Plusieurs contingents de gardes mobiles et d'agents de la sureté ont été dépéchés sur les lieux. Douaniers et gendarmes surveillent activement la côte ou toutes les mesures sont prises pour la répression de tels actes.
Autre conséquence surprenante du naufrage sur la population locale
Une autre conséquence de la tragédie est la défiance d'une partie de la population envers les poissons et crustacés de la région soupçonnés par elle d'avoir été contaminés par les restes des naufragés, ce qui a des conséquences importantes, pendant meme plusieurs années, sur l'économie locale de la peche. La crainte d'épidémie a cause des cadavres amenés sur les plages affecte aussi a l'époque le tourisme.
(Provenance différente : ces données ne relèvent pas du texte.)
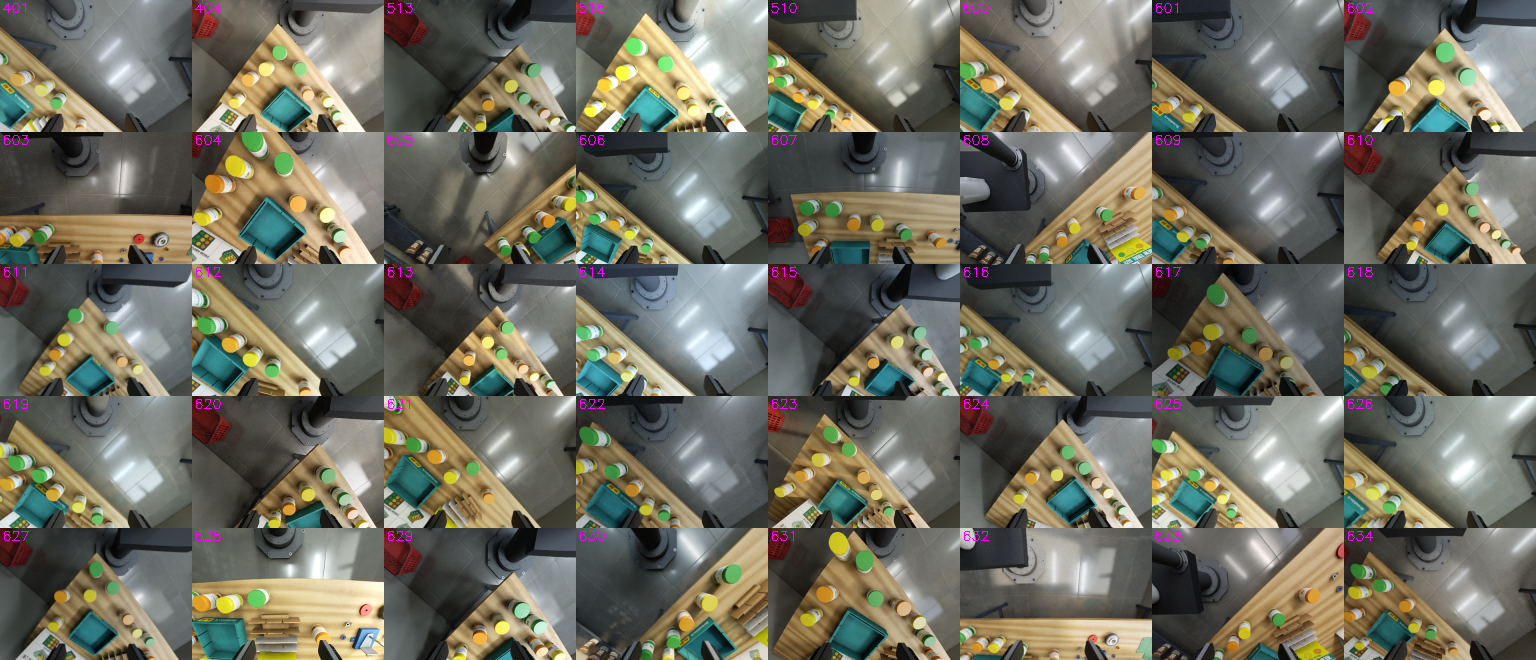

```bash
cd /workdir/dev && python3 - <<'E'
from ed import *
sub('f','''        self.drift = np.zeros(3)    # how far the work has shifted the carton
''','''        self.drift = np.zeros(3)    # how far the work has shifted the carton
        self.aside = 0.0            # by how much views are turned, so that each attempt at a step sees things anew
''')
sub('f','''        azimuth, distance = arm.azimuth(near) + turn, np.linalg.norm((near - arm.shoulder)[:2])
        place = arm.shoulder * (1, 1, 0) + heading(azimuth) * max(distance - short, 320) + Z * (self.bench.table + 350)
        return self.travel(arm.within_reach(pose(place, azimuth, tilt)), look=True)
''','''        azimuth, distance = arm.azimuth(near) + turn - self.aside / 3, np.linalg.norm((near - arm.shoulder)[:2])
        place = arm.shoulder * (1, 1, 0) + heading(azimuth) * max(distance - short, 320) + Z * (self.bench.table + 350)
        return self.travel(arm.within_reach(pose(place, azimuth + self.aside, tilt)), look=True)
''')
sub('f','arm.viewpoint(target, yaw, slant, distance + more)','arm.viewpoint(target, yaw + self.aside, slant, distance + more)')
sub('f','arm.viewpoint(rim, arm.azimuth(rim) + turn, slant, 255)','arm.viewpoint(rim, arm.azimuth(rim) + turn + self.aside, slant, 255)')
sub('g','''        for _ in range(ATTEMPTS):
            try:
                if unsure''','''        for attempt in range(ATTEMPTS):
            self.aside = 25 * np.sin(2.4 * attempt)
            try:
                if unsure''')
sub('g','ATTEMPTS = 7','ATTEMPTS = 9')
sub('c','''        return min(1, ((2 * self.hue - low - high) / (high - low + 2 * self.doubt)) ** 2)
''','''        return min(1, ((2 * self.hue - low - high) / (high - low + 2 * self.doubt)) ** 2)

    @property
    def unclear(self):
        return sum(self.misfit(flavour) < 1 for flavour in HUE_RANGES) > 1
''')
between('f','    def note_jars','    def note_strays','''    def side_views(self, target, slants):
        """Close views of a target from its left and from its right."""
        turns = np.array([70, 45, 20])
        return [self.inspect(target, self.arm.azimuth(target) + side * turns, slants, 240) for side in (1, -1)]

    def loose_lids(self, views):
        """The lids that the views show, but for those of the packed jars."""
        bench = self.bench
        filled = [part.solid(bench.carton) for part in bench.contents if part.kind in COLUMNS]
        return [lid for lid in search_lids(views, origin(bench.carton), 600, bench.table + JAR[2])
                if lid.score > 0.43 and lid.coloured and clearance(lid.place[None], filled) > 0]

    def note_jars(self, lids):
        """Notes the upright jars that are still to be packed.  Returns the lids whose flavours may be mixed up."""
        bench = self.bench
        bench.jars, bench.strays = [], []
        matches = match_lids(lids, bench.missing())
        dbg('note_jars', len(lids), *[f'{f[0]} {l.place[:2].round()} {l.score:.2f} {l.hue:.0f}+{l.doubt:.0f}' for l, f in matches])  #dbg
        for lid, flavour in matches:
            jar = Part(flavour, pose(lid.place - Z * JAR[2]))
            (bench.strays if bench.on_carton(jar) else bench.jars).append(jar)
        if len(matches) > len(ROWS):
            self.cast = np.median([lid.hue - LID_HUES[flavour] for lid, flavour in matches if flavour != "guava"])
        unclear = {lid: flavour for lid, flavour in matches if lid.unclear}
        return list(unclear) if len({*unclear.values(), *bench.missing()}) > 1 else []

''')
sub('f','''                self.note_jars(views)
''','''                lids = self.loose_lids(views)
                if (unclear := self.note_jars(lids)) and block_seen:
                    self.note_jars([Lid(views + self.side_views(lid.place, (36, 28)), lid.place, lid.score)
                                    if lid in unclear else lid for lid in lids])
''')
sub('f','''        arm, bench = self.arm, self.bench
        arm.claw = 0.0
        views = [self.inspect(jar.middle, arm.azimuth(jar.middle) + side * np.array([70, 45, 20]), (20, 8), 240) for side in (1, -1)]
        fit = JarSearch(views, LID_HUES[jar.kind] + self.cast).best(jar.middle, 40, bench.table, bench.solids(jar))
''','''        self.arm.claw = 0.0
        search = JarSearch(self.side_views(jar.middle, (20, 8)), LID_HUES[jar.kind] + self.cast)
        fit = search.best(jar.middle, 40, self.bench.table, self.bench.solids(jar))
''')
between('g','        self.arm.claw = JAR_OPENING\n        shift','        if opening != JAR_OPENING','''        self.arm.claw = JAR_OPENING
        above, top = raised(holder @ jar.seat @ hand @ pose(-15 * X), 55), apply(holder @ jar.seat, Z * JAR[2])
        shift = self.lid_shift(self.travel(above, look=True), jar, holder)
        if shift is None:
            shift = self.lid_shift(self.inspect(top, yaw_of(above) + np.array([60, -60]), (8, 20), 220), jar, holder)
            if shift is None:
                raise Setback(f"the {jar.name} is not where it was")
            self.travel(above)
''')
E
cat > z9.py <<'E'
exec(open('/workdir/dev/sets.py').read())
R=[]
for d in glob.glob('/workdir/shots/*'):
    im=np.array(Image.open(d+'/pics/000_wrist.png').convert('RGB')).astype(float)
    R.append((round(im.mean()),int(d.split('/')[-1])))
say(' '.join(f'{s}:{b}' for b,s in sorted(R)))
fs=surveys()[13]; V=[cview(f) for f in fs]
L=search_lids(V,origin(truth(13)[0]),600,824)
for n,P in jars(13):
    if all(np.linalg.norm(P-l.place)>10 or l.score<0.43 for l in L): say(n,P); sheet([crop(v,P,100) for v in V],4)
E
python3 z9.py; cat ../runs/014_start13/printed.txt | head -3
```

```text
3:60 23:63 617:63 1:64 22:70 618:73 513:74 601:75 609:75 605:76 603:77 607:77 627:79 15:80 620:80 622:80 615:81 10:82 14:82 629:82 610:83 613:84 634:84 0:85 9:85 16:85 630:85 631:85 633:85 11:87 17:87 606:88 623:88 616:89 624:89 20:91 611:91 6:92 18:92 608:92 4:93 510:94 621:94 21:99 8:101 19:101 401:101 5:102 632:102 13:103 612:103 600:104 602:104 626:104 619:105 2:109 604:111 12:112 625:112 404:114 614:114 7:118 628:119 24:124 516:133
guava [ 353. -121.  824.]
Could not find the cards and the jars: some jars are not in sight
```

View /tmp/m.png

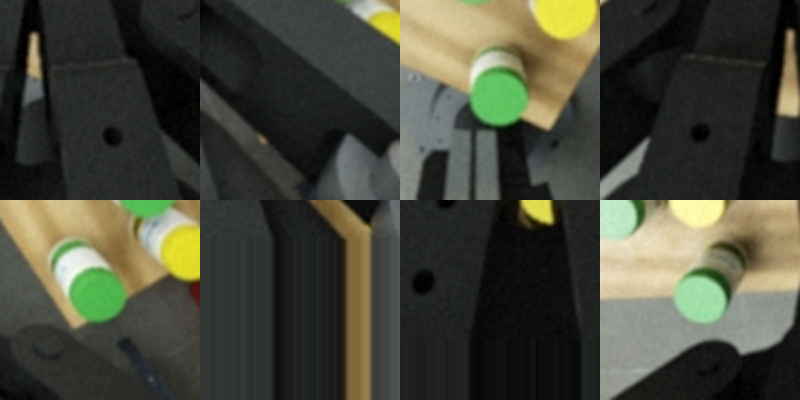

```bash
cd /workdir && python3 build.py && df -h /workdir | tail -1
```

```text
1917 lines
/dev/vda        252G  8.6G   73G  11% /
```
Août 1931 - La remise à flots du Saint Philibert
Le Saint Philibert va pouvoir livrer ses secrets : il va être renfloué. Il sera alors visité par les magistrats de Nantes qui cherchent à savoir s'il disposait bien du lest réglementaire. Objectif : déterminer des responsabilités !
Après visite sanitaire et désinfection, de nouveaux cadavres sont découverts. L'épave sera mise sous scellés, puis remorquée jusqu'à la plage de Mindin. De puissantes pompes ont aspiré le sable des machines.
C'est la saison estivale et malgré l'important service d'ordre, de nombreux touristes viennent à bord de bateaux de pêche, rôder autour de l'épave.
Apres le drame, le temps de la polémique
La période, troublée sur le plan politique et social, est le terreau favorable a des polémiques et allégations malveillantes, qui éclatent des la fin des obseques, et qui d'abord locales trouvent une audience sur le plan national. Certains dans les milieux d'extreme-droite, conservateurs ou cléricaux, appuyés par une certaine presse, cherchent a discréditer les victimes, souvent socialistes ou syndicalistes. Des rumeurs parlent d'alcool, de désordres et de violences a bord. Certains ne manquerent pas de souligner, parlant alors de châtiment divin, que si les ouvriers et leurs familles avaient participé en bons catholiques aux processions de la Fete-Dieu, ce 14 juin, ils n'auraient pas péri. Un proces a lieu en 1933. Parodie de justice, les familles des victimes sont déboutées et les armateurs affranchis de toute responsabilité dans ce naufrage.
Encore plus d'infos...
Plus bas sur cette page, grâce aux articles de presse de l'époque qui ont couvert tres largement le drame, vous trouverez davantage de détails sur les circonstances et les conséquences du drame.
1936 - L'Hommage
Le 30 novembre 1936, le conseil municipal de Nantes rend hommage au victimes du naufrage en donnant le nom de < place du Saint-Philibert > a l'ancienne < place de la Paix >, située au croisement des rues Gaston-Veil et Bias, non loin du quai d'embarquement du navire4. A la suite de l'aménagement de ces voies, elle disparaitra en tant que telle puisqu'elle ne figure ni dans la base de données des voies de Nantes Métropole ni au cadastre, et aucune plaque ne la signale sur place.